Removing Saddam Hussein seemed an apparent good in ridding the world of a murderous tyrant, but a greater evil followed. We worry about the terrible things that don’t happen but seldom about the awful things that do occur. Great statesmen have this innate sense of tragedy. They imagine the unimaginable. 

Reflecting on those who have this quality, Kaplan mentions former Secretaries of State Henry Kissinger, James Baker, and George Shultz. He also includes two presidents, General Dwight D. Eisenhower and George H. W. Bush, who could see beyond current conflicts and steady America’s military hand in dangerous times. In the case of Eisenhower, he held back after the Soviet Union aggressively moved against Hungary in 1956 and Bush Sr. when he limited the first Gulf War to expel Iraq’s army from Kuwait.
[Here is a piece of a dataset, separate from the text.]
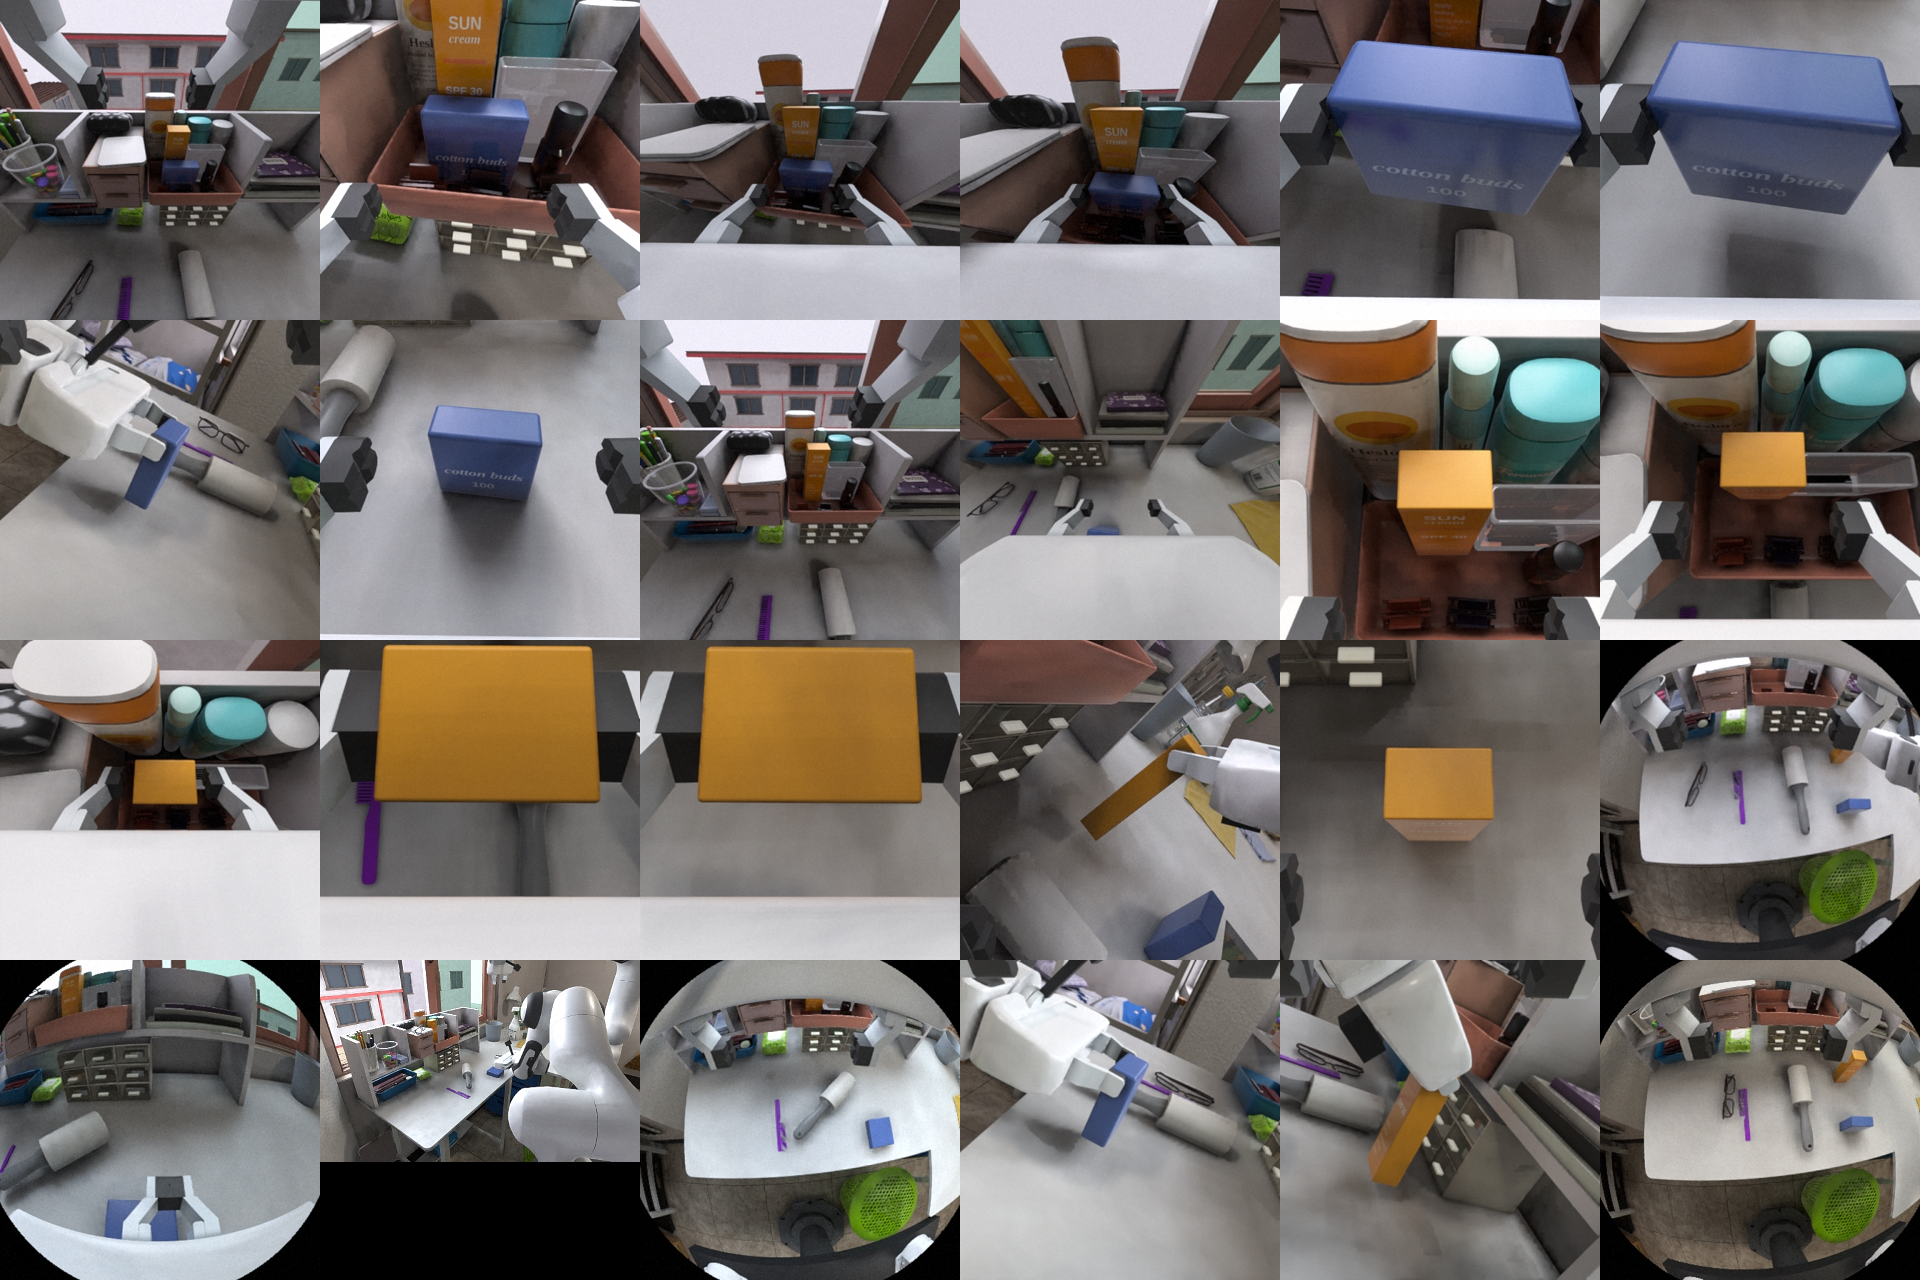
In a speech in Kyiv in 1991, after the collapse of the Soviet Union, Bush Sr. warned of the dangers of suicidal nationalism. It was received as a retreat undermining the Ukrainian struggle for independence. But he saw the risks of a collapsing Soviet Empire that eventually produced Vladimir Putin. 

It’s no accident that both Eisenhower and Bush Sr. were military men who experienced the death and destruction of war. It wasn’t their understanding of international affairs or the past but their capacity to know that further action could lead to disaster. I’ll also add John F. Kennedy to this list. He had the sense to reject the unanimous advice of his joint chiefs of staff and national security advisor, who recommended an all-out assault during the Cuban Missile Crisis. This event still lingers in the Russian mind as a moment of humiliation that must be avenged, a theme that echoes throughout Greek tragedy. 

Does learning the lessons of history prevent mistakes that lead to tragedy? Kaplan thinks not. History is an imperfect guide to understanding the future or the optimistic view that the “arc of history” bends toward justice. In his view, history rarely repeats and seldom rhymes. And the study of international affairs is a poor social science in understanding the behaviour of nations. Kaplan reminds us that every villain isn’t Adolf Hitler, and not all years are 1939. 

If we can’t look to history as a guide, we might find some understanding in the ancients that teach about chance, predestination, and the limits of imagination. We might also learn that the potential for tragedy is always present. Kaplan hopes we can stave off disaster by reflecting on the literary classics and the good fortune of having wise leaders. It’s not much, but it’s all we have in a dangerous world.